Greenpeace wirft dem Umweltminister falsche Berechnungen der Strahlungsdosis an der Castor-Lagerstätte vor und fordert nun Erklärungen.

Hannover. Mehrere tausend Atomkraftgegner haben am Samstag nach Angaben von Bürgerinitiativen bundesweit gegen den für Ende November erwarteten Castor-Transport nach Gorleben protestiert. In 57 Orten bundesweit habe es Demonstrationen, Mahnwachen, Straßentheater und Aktionen in Zügen gegeben, sagte Jochen Stay von der Anti-Atom-Organisation „Ausgestrahlt“.

Die Proteste richteten sich auch gegen die insgesamt „verfehlte Atommüllpolitik“ der Bundesregierung, sagte Stay weiter. Die Umweltorganisation Robin Wood erklärte, es sei „sinnlos und gefährlich, Atommüll quer durch Europa zu karren“. Damit solle nur vertuscht werden, dass es kein sicheres Endlager gebe.

Im Wendland beteiligten sich nach Angaben örtlicher Initiativen rund 100 Menschen an einem demonstrativen Spaziergang entlang der Bahnstrecke, auf der die elf Castor-Behälter nach Dannenberg gebracht werden sollen. Die meisten Aktivisten waren zuvor gemeinsam mit einem Zug zum Bahnhof Leitstade gefahren.

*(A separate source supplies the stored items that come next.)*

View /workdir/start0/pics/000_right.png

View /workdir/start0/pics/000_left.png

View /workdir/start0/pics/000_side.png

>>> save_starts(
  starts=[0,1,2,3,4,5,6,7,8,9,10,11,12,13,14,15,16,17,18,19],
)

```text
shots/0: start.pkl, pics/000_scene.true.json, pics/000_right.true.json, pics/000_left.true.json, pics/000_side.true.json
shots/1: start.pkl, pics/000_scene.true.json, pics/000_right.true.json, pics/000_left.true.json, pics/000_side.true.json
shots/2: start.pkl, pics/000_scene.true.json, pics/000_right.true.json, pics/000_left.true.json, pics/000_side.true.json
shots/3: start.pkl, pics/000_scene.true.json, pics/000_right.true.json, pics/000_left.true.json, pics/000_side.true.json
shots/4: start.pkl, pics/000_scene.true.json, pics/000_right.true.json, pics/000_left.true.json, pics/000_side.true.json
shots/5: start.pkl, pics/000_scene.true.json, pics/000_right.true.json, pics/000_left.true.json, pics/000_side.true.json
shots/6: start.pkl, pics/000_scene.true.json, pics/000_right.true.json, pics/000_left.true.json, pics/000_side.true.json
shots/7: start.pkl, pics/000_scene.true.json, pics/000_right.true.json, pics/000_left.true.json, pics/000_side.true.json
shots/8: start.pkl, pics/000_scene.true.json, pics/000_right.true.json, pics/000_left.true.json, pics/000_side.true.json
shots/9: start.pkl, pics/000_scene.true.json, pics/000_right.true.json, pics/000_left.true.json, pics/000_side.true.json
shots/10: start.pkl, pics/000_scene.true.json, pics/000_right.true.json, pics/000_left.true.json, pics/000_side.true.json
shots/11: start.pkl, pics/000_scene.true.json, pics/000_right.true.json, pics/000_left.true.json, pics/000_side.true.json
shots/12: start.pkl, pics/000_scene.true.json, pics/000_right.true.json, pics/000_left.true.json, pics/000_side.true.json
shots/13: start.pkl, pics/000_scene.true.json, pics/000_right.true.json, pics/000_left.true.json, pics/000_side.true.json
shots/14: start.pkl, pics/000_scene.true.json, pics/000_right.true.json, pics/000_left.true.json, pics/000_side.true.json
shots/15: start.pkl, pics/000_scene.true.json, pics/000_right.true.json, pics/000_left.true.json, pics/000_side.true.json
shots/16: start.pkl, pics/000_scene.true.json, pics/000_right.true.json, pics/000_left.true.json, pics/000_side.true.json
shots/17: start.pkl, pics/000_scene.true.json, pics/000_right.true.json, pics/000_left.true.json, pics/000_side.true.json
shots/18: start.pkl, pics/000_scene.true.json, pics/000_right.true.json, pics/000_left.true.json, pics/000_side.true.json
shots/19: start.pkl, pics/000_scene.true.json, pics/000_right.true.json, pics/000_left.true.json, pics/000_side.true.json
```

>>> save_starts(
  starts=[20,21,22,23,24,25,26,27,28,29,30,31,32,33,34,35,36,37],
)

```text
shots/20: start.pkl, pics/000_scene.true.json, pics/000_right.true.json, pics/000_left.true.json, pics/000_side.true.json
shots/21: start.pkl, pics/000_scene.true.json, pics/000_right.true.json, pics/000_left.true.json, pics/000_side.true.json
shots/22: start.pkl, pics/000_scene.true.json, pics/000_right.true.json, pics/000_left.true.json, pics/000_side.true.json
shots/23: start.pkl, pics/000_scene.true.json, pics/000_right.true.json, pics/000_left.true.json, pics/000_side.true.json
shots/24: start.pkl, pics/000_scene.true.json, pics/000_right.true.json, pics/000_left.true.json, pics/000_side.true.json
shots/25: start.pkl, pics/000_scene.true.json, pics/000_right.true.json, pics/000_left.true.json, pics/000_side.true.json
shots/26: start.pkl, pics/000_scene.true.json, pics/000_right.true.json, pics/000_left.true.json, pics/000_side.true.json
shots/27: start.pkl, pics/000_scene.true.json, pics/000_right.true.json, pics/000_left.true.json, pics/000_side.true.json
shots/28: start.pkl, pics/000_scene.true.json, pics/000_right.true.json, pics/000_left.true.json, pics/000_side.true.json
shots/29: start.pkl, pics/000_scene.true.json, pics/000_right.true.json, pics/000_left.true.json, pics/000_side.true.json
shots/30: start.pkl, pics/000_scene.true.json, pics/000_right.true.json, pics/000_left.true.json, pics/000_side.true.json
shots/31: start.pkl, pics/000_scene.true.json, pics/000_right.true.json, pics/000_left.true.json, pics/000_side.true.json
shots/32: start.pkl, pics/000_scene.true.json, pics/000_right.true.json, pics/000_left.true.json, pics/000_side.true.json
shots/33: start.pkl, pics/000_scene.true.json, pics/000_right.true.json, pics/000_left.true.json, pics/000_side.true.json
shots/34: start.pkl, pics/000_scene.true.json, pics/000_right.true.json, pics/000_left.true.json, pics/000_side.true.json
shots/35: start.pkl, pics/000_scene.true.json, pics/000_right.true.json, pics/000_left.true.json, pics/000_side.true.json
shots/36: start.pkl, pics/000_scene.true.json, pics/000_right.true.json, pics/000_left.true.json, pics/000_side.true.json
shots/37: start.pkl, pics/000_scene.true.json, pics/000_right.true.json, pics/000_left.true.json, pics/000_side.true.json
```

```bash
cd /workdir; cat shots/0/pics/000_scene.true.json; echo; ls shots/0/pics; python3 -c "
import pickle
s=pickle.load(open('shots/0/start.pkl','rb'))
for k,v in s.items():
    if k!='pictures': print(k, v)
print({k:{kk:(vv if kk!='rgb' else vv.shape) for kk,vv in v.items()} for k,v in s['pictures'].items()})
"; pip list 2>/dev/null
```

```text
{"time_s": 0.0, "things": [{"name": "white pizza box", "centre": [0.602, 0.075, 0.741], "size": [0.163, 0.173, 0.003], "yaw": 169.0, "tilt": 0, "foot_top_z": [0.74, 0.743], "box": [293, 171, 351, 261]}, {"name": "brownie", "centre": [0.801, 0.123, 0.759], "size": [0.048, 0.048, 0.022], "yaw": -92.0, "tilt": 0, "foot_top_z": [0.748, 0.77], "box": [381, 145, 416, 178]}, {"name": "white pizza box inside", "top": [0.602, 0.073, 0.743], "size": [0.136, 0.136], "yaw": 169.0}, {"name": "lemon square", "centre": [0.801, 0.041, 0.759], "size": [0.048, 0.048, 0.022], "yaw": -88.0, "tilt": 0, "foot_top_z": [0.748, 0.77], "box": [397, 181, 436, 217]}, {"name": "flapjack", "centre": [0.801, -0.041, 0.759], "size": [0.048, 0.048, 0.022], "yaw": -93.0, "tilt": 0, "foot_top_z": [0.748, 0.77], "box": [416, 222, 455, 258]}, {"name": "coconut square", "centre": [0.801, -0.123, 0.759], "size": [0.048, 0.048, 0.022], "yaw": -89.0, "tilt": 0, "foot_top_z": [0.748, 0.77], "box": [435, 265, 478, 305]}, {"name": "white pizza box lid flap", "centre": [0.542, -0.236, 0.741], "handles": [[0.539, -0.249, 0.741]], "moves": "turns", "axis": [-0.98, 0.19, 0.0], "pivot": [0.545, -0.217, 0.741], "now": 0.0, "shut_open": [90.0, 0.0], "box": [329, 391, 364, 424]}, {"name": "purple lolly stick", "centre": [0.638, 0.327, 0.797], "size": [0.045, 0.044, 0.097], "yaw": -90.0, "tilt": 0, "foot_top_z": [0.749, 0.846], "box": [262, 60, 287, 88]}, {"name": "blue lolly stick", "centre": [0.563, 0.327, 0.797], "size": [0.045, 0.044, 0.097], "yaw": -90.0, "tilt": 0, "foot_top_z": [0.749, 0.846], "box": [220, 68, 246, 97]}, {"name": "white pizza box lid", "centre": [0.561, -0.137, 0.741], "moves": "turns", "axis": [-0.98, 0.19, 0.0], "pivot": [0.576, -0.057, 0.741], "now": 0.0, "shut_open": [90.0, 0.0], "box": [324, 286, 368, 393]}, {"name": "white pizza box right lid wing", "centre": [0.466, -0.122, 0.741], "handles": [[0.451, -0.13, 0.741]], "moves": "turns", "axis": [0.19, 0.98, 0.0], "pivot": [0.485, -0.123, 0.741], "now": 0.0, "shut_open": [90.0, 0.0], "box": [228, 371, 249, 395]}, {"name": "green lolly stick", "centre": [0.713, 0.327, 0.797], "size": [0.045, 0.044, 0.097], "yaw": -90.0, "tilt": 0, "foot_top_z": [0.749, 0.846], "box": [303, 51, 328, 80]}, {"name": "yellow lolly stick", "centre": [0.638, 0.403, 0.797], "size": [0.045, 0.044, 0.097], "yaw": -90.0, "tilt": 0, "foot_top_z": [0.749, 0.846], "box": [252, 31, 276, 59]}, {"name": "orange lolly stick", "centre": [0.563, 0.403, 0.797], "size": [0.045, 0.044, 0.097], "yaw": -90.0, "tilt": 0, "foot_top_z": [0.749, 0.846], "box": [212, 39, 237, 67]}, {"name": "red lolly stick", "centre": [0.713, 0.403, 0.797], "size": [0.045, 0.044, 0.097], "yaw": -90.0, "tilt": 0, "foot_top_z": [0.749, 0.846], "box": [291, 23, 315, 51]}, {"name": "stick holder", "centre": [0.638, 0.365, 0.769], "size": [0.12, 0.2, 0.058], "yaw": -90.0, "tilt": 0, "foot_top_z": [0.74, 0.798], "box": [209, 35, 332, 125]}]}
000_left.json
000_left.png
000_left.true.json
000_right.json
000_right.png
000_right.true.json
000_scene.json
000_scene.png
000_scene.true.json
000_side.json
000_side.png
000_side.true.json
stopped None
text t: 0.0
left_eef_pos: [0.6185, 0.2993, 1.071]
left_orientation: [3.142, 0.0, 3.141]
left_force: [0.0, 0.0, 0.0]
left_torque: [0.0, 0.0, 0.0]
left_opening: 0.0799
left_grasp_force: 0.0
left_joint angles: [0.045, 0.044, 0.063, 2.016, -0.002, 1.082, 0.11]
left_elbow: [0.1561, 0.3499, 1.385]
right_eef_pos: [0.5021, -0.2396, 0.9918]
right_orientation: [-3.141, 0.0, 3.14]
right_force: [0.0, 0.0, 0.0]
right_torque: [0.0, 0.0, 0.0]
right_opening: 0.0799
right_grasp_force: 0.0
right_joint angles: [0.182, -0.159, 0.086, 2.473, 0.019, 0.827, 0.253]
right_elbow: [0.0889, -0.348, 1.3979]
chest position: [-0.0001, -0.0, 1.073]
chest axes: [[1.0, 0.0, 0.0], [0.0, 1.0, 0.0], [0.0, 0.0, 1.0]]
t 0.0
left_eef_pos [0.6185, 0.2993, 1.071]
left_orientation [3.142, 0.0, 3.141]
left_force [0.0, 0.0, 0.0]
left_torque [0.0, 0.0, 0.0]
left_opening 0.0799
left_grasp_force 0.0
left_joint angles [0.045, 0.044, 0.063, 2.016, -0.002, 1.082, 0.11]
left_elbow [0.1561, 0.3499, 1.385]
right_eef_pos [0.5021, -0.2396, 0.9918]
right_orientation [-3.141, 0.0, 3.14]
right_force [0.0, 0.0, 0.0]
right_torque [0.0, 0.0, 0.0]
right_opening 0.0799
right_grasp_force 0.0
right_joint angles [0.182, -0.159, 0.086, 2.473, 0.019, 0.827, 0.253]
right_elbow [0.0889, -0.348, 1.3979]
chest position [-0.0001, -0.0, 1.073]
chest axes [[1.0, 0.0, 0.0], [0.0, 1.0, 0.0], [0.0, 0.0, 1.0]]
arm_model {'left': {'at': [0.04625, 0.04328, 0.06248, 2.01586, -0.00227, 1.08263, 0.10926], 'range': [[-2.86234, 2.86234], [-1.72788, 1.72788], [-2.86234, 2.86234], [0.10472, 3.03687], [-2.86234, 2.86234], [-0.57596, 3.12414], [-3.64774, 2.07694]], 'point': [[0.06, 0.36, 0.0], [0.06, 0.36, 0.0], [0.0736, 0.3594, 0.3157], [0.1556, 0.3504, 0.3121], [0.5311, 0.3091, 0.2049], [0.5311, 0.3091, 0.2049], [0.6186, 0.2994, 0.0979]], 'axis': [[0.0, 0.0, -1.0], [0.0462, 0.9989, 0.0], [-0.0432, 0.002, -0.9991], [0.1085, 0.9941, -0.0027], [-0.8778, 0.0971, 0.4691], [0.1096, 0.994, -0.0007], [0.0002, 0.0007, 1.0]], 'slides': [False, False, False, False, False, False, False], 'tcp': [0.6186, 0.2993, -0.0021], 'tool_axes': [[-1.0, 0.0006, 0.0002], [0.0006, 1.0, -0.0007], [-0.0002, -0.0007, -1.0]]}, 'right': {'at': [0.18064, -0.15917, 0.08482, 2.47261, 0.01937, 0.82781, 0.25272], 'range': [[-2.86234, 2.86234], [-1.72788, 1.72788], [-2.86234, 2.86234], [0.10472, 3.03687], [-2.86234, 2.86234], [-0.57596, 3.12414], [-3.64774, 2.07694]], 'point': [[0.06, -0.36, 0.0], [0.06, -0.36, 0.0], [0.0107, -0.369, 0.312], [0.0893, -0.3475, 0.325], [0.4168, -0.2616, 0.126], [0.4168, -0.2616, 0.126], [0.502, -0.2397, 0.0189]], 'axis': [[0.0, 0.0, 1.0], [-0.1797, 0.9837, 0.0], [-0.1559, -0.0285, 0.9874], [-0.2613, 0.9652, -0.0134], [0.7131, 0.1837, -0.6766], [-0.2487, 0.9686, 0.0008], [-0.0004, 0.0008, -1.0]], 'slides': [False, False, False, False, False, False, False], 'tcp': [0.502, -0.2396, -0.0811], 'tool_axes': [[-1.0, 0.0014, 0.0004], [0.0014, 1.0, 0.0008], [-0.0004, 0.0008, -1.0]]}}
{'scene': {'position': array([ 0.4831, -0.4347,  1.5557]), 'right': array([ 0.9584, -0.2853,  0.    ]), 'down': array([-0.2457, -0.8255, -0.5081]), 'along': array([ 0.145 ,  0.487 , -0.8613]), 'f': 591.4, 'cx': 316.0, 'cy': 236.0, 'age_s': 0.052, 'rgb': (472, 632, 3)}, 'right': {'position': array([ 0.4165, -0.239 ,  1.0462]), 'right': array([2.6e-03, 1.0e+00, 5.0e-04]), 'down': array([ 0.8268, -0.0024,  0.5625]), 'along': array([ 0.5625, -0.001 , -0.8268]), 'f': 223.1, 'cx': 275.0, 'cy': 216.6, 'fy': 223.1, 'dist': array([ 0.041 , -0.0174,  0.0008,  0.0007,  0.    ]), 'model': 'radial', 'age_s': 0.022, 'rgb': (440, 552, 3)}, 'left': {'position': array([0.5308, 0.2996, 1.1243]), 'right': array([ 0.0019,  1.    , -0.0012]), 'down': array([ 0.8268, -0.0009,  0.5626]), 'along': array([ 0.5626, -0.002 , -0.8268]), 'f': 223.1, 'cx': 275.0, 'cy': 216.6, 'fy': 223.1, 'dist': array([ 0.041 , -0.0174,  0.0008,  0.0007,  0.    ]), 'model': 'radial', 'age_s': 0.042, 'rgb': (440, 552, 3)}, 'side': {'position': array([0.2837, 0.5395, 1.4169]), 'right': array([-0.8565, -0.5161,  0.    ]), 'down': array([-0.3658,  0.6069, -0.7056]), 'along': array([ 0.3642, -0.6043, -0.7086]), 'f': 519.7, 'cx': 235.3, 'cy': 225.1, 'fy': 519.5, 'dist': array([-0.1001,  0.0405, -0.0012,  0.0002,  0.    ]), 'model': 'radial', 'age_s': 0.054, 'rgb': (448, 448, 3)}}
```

Kundgebungen auch in Göttingen, Celle, Lüneburg

In der Hildesheimer Fußgängerzone simulierten Atomkraftgegner einen Atommülltransport mit Castor-Attrappen. In Stadthagen rollten Umweltschützer Fässer durch die Innenstadt. An den Bahnhöfen von Göttingen, Uelzen, Celle und Lüneburg versammelten sich Atomkraftgegner zu Kundgebungen.

In einigen Orten stellten sich Demonstranten in Form von riesigen Buchstaben auf, die den Schriftzug „Gorleben soll leben“ ergaben. Im bayerischen Grafenrheinfeld forderten nach Angaben des Bundes für Umwelt und Naturschutz Deutschland (BUND) mehr als 1.000 Demonstranten die Abschaltung des örtlichen Atomkraftwerks.

EKD-Ratsvorsitzender für Suche nach Alternativstandorten

Sprecher von Bürgerinitiativen bezeichneten die Aktionen als „Warmlaufen für die Proteste in einem Monat“. Ein Bündnis von Umweltverbänden, Bürgerinitiativen und Anti-Atom-Organisationen plant für den 26. November in Dannenberg eine große Demonstration gegen die Atommülllieferung. In den folgenden Tagen sind Straßen- und Schienenblockaden angekündigt.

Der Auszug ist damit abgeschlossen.